En octobre 2024, les universités d’Anvers, de Gand et l’Imec, un centre de recherche en technologie numérique situé à Louvain, ont annoncé la création d’une nouvelle spin-off: Brailsports. Celle-ci a développé une plateforme d’intelligence artificielle (IA) –déjà opérationnelle au sein de l’équipe cycliste Lotto Dstny, qui avait participé aux premiers tests– dans le but d’aider coachs et athlètes à déterminer le volume d’entraînement optimal et à ajuster les programmes.

Malgré la montée en flèche de l’IA, Lotto Dstny est l’un des rares teams de l’élite à déjà adopter une approche aussi approfondie, à en croire Steven Latré, responsable de l’IA à l’Imec et cofondateur de Brailsports: «Certes, les équipes les plus riches, telles que Visma-Lease a Bike, Lidl-Trek ou UAE Emirates, qui a développé son propre système baptisé « Anna »– utilisent l’IA. Voire même des équipes plus petites auxquelles on ne s’attendrait pas, comme Cofidis. Ces équipes disposent d’une quantité extraordinaire de données sur leurs coureurs grâce à toutes sortes de traceurs et d’appareils de mesure. Elles les analysent, parfois à l’aide d’un simple tableau Excel, parfois grâce à des systèmes plus sophistiqués. Mais ce n’est pas la même chose que ce que fait l’intelligence artificielle approfondie.»

Des entraîneurs à double casquette

Steven Latré compare la lenteur du passage d’une grande base de données à des applications de l’IA dans de nombreux domaines du cyclisme à l’arrivée d’Internet voici 30 ans: «Nous savions qu’il deviendrait très important, sans savoir où nous en serions en 2025. Le développement du Web fut plus rapide dans certains secteurs que dans d’autres. C’est également le cas aujourd’hui avec l’IA. Alors qu’elle est déjà bien établie dans le football, par exemple, nous ne sommes qu’au début de la révolution dans le cyclisme. Mais le train est en marche.»

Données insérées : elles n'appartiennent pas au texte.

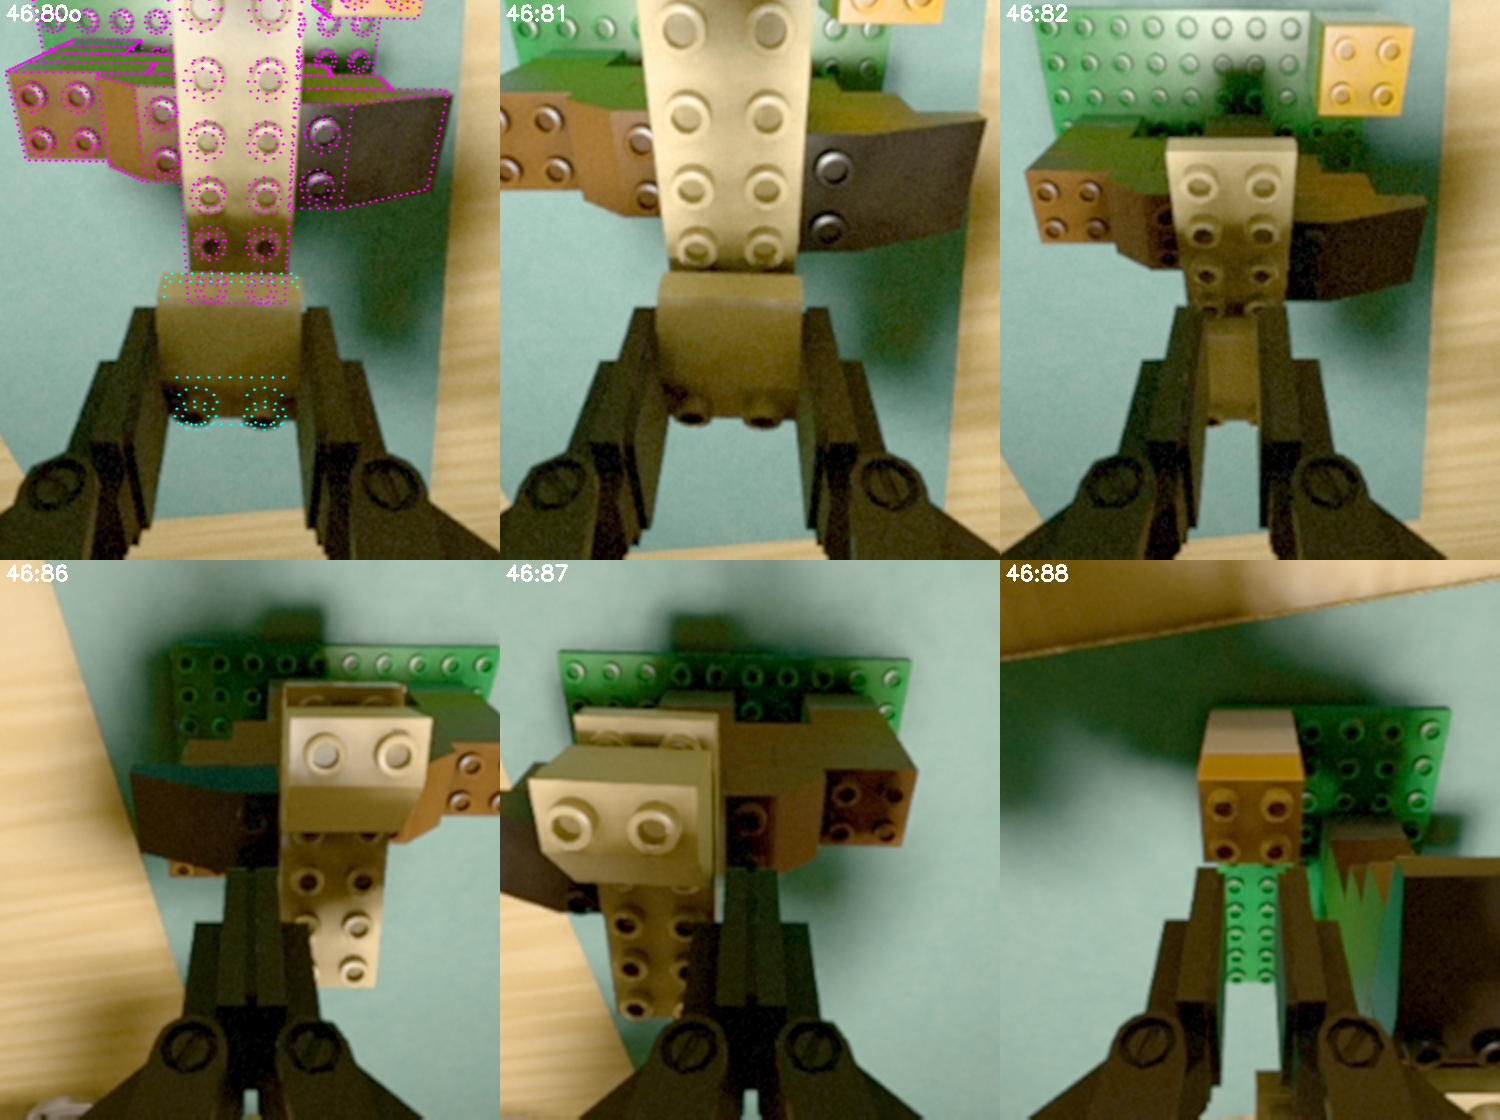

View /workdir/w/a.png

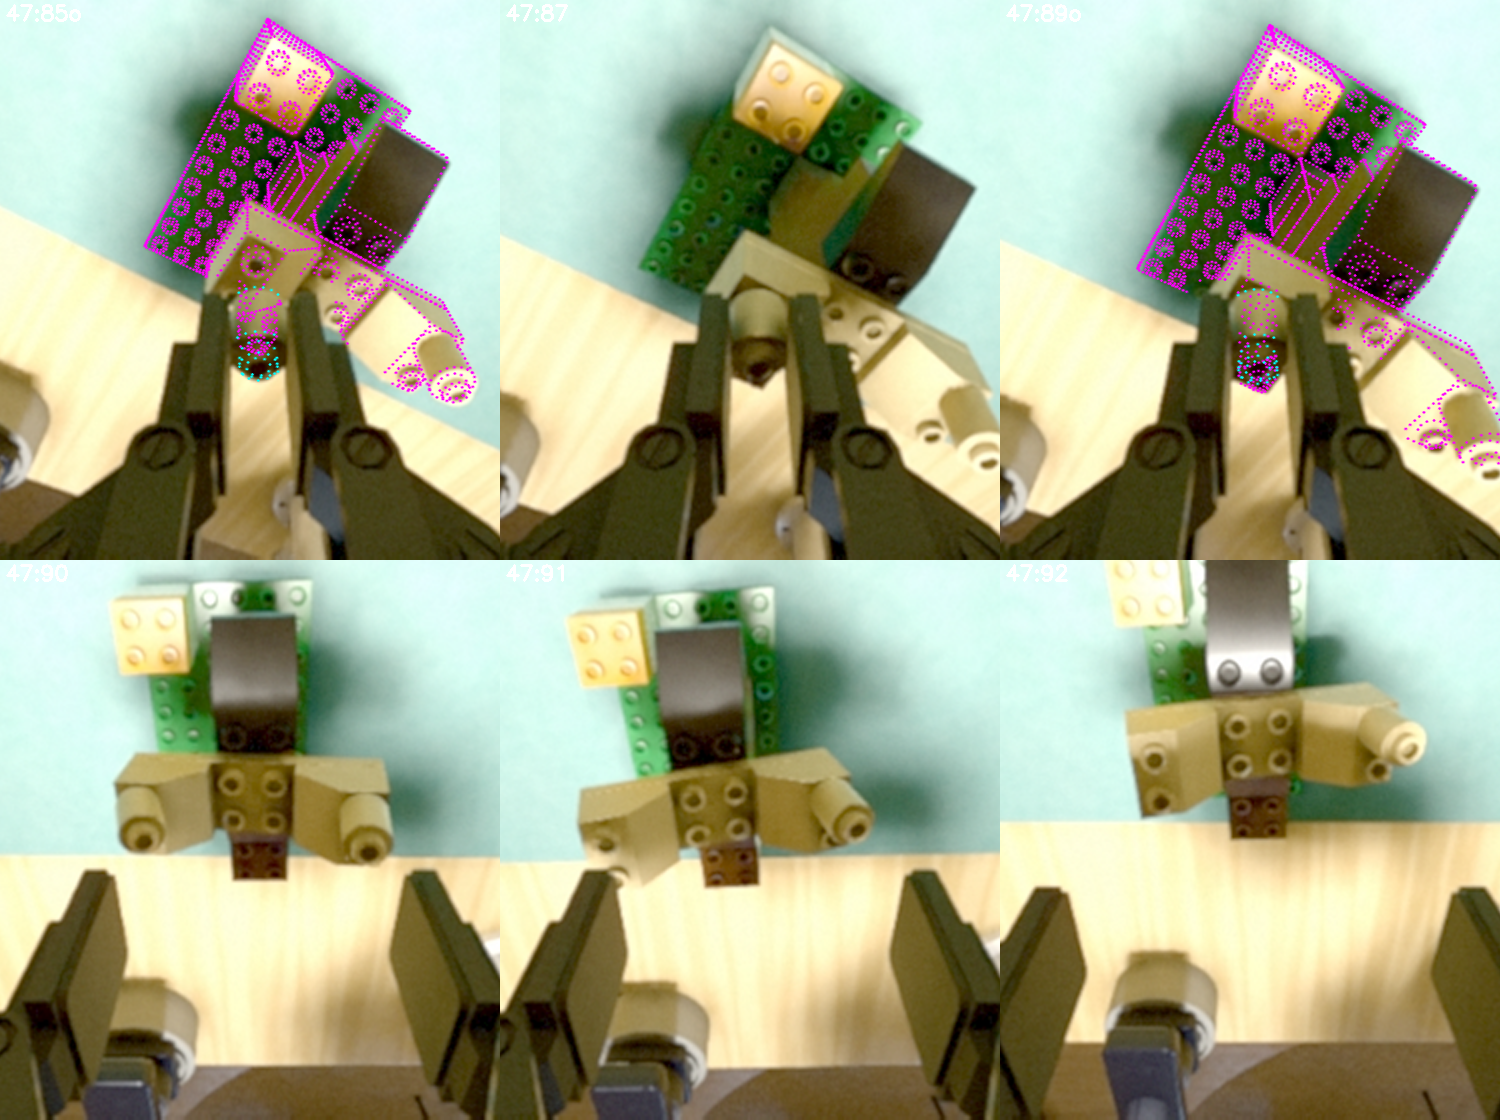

Pourquoi certaines équipes cyclistes restent-elles hésitantes?

Parce que les managers ou les entraîneurs de l’ancienne génération travaillent sur la base de routines établies de longue date. Ils se disent qu’ils ont toujours fait comme ça, alors pourquoi changer? De plus, la mise en place de l’IA représente un gros investissement. Les teams vélo ne disposent pas d’un budget aussi élevé que les équipes de football. Et certaines formations ne se rendent pas encore compte de l’ampleur des gains d’efficacité que peut apporter l’IA ni de son retour sur investissement. Il faut également disposer de profils différents au sein de l’équipe: pas seulement des entraîneurs traditionnels qui s’y connaissent en physiologie, mais aussi des experts en données. Idéalement, il faudrait même une combinaison des deux.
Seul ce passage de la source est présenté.